The financial transaction tax is at this stage a distant objective. We all know that it cannot be introduced in one country and that it is not likely to succeed within a limited framework of countries—certainly if it were within only the eurozone countries and certainly if it was based upon the principles that the committee has so effectively criticised. The likelihood of it being effective—and looking anything other than being directed at the City of London—would be fairly remote. However, that does not alter the fact that the arguments may change. The United States may change its perspective on this issue. If it were to do so, and if Europe reflected on the concepts of which the committee is critical, the United Kingdom would look very odd indeed if we said that, because of the significance of the City of London and our financial institutions to our economy, we were staying outside any framework for the development of such a tax.
I congratulate the committee because it has identified a rather forlorn initiative which I cannot see making successful progress in Europe because of the faults that have been accurately identified. However, I would be dismayed if the work of the committee led to a position where the whole concept of a financial transaction tax was regarded as completely outwith any government interest or action. I hope the noble Lord replying on behalf of the Government will at least give some hope in that respect.
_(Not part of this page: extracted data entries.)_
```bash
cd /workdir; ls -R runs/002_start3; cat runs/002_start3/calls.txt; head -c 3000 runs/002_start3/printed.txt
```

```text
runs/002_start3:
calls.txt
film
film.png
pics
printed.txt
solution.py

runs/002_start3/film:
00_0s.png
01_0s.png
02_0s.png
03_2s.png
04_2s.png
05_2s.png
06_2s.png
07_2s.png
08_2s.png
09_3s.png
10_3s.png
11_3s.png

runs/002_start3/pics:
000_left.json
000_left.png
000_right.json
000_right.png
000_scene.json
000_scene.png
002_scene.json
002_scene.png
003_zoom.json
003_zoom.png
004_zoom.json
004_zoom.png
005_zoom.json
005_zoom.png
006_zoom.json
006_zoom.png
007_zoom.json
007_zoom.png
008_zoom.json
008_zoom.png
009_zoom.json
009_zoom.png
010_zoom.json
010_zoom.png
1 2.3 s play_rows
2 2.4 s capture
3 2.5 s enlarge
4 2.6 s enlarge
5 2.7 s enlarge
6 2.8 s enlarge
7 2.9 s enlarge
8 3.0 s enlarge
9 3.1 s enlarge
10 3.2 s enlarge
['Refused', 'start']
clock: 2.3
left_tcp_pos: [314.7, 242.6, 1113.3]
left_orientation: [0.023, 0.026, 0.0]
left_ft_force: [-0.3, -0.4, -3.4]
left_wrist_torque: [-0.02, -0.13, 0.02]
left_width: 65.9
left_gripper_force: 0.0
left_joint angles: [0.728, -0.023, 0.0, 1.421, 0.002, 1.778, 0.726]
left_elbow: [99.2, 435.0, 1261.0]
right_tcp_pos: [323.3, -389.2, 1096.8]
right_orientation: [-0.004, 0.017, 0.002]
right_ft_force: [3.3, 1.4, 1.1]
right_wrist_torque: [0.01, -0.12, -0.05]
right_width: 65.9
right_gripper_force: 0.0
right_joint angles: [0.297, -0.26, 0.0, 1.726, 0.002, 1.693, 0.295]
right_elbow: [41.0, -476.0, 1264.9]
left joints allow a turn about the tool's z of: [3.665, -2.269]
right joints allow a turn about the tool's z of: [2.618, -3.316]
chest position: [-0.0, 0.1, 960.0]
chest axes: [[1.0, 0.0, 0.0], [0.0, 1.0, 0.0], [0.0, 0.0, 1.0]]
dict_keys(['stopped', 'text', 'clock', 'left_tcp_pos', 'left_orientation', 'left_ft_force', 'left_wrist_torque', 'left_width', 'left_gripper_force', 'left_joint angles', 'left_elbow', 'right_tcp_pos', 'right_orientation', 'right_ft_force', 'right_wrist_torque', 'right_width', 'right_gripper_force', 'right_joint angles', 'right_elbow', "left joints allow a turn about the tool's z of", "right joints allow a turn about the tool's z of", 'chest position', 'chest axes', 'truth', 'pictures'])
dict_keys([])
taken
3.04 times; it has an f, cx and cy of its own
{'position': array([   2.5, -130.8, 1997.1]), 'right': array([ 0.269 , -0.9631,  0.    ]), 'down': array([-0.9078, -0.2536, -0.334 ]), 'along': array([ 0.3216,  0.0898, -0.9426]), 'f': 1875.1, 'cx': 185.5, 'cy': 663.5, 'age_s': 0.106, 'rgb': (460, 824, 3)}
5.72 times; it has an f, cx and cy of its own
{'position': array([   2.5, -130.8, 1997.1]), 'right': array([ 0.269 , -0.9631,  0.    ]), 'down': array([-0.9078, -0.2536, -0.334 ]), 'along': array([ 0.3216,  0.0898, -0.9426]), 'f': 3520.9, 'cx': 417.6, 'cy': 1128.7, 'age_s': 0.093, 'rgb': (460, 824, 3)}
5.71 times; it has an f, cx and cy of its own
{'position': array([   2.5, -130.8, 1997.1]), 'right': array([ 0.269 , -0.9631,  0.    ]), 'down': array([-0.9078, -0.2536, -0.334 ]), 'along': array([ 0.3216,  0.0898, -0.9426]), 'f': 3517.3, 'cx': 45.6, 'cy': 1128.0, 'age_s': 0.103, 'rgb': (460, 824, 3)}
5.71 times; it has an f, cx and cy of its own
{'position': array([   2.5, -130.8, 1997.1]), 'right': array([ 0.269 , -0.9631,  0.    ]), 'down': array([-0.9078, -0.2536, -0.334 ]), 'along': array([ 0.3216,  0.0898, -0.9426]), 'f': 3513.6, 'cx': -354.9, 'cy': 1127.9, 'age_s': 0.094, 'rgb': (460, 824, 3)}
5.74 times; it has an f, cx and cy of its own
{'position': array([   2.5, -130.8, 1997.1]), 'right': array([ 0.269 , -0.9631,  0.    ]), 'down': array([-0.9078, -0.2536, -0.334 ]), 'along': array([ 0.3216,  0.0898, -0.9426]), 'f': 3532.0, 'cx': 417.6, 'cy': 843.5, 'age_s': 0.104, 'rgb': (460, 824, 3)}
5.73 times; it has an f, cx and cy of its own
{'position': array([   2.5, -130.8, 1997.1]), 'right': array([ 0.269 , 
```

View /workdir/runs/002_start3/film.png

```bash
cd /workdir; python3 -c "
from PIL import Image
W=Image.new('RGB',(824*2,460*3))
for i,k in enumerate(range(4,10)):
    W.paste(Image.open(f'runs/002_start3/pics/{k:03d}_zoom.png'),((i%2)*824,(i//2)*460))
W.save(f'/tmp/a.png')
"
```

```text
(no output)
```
My Lords, I thank the noble Lord, Lord Harrison, and the Economic and Financial Affairs Sub-Committee for its work and its comprehensive report into a proposed financial transaction tax. I thank all noble Lords for their, in some cases unexpectedly passionate but in all cases interesting, contributions to the debate.
The United Kingdom remains firmly opposed to the European Commission’s proposals for an FTT. It would have significant negative economic impacts on the EU, damaging growth and employment at a time when it is critical for the EU to pursue policies which enhance the opportunities for that very growth and employment. The Commission’s own analysis suggests that relocation of the sector out of the UK, and therefore out of the EU, would, as the committee pointed out, be very significant. That is why we believe that broad-based financial transaction taxes could be contemplated only at a global level. As the noble Lord, Lord Harrison, said and the committee concluded, the proposal is flawed. It would damage our economy at a critical time and it would, as several noble Lords have said, damage the economy of the EU.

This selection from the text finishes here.